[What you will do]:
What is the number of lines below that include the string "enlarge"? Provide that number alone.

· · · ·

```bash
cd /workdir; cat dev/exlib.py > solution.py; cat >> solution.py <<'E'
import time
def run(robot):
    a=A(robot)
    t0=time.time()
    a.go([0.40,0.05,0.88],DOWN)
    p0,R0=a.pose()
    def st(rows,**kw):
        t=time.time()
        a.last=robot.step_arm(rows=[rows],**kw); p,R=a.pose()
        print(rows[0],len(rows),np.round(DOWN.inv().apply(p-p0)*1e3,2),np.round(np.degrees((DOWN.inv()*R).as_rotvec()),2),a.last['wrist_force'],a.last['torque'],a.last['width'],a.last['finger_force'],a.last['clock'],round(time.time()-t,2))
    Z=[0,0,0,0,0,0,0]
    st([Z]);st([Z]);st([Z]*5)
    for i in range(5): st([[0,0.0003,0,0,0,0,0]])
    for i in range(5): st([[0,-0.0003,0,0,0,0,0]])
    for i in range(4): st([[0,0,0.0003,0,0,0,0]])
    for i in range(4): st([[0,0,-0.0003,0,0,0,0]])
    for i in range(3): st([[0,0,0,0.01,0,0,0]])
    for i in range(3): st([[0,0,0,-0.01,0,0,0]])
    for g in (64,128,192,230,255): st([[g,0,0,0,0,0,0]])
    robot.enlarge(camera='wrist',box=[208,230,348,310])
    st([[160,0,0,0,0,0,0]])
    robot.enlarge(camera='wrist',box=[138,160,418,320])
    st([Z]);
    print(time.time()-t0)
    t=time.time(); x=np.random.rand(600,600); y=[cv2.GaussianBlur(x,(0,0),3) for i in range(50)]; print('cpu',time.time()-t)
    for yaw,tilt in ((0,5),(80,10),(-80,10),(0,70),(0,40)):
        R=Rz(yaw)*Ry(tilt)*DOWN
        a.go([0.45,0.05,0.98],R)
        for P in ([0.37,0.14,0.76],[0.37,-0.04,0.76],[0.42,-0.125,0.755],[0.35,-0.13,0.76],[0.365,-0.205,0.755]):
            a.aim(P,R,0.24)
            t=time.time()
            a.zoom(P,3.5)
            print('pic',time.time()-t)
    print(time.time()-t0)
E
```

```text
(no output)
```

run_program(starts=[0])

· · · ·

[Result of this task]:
2